SciVis 2017 Project 5: "tensr"

Assigned March 8; Due Wed March 15 at 11:59pm

For this project, you will implement 2-D symmetric field convolution, integration along eigenvectors, and Line Integral Convolution (LIC).


The usual ...

Like in p4vectr, if you want to compile your code without the -O2 optimization, you can:

export DASHO=-O0
make clean; make
Compiling without optimization may produce an executable that is easier to debug.
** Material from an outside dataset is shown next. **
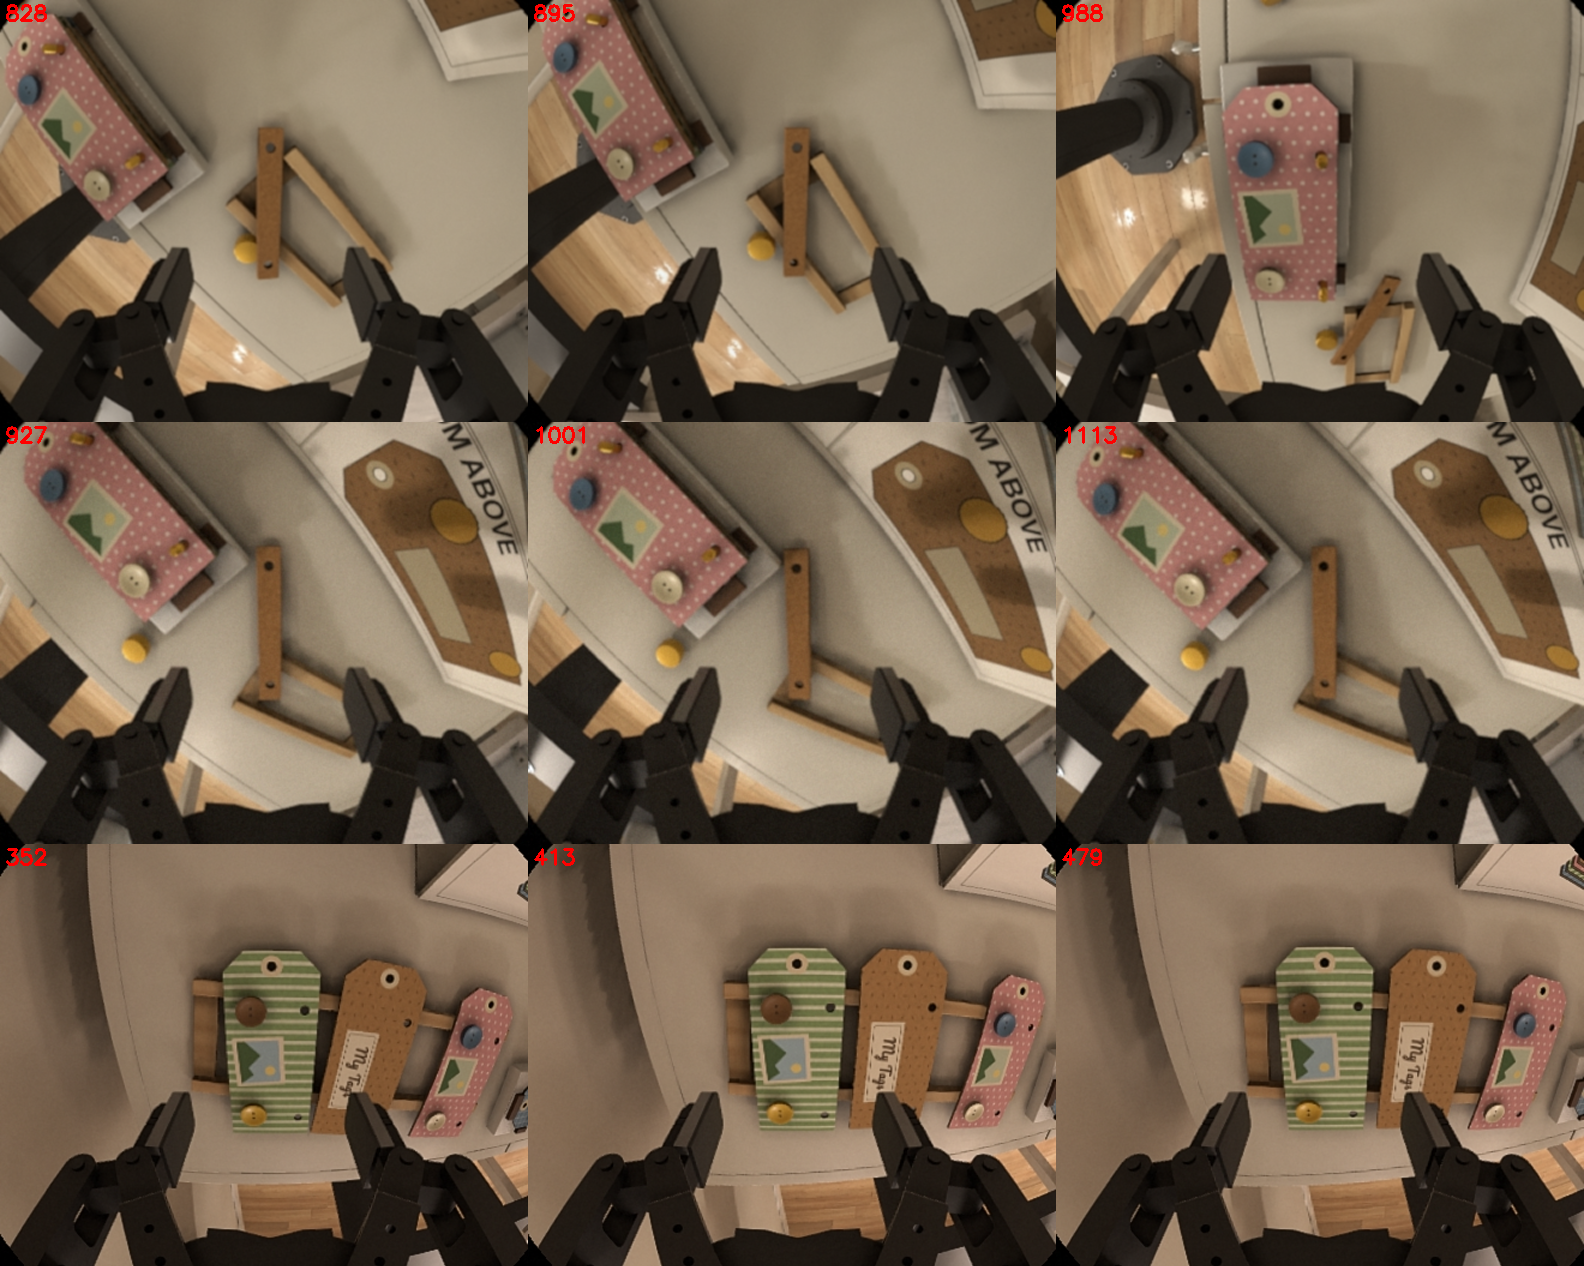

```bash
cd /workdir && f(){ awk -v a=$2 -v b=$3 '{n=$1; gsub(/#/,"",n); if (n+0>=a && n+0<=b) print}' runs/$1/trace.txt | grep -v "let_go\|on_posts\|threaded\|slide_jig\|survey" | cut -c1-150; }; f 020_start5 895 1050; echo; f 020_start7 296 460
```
Like in earlier projects, there is a tnsVerbose global variable that you should use to control the printing of any debugging messages. tnsVerbose is set from the value of environment variable TNS_VERBOSE by the tensr as soon as it starts. Grading will be done with TNS_VERBOSE unset.

What to do

Run "./rtensr" to review the commands available, and run "./rtensr about" to see what needs to be implemented. The convolution code (for tnsConvoEval) will be nearly identical to what was done for p4vectr: we again need 2-D convolution, but now in a tensor field rather than a vector field, but that just means 3 values instead of 2 need to be reconstru. Reading through and understanding the header file tns.h is essential. The tnsMath.h macro collection will be familiar.

The handling of these lines

/* v.v.v.v.v.v.v.v.v.v.v.v.v.v.v.v.v.v.v  begin student code */
/* ^'^'^'^'^'^'^'^'^'^'^'^'^'^'^'^'^'^'^  end student code */
is the same as in previous assignments. There are detailed notes in the comments preceeding these blocks detailing what has to be done.

Just like p4vectr, 33710 students have two additional things to implement:

  1. Runge-Kutta Fourth-order integration along streamlines: the "-iintg rk4" option for "tensr sline" and "tensr lic", which determines the value of the intg variable passed to tnsSlineTrace() and tnsLIC, respectively.
  2. In tnsLIC, if the rndLinterp argument is nonzero, do bilinear interpolation into the given noise texture, instead of nearest-neighbor interplation.

Example tensr/rtensr commands to try

The commands here use "./rrendr"; you should make sure that you get the exactly same results by running "./rendr". To an unfortunate extent the commands are intended to be executed in the order shown: later commands assume the presence of files created by running earlier commands.


The grade will be based on style (10%) and correctness (90%), similar to previous projects. The style points will be the same as for Project 2: new functions are "static", convolution uses 2*S not S^2 kernel evaluations, the code compiles without warnings, and there are no memory leaks (though how this is tested may be more rigorous than it was for Project 2). Also, points will be deducted if there are extraneous debugging messages.. The correctness points will be based on the commands above or some slight modifications.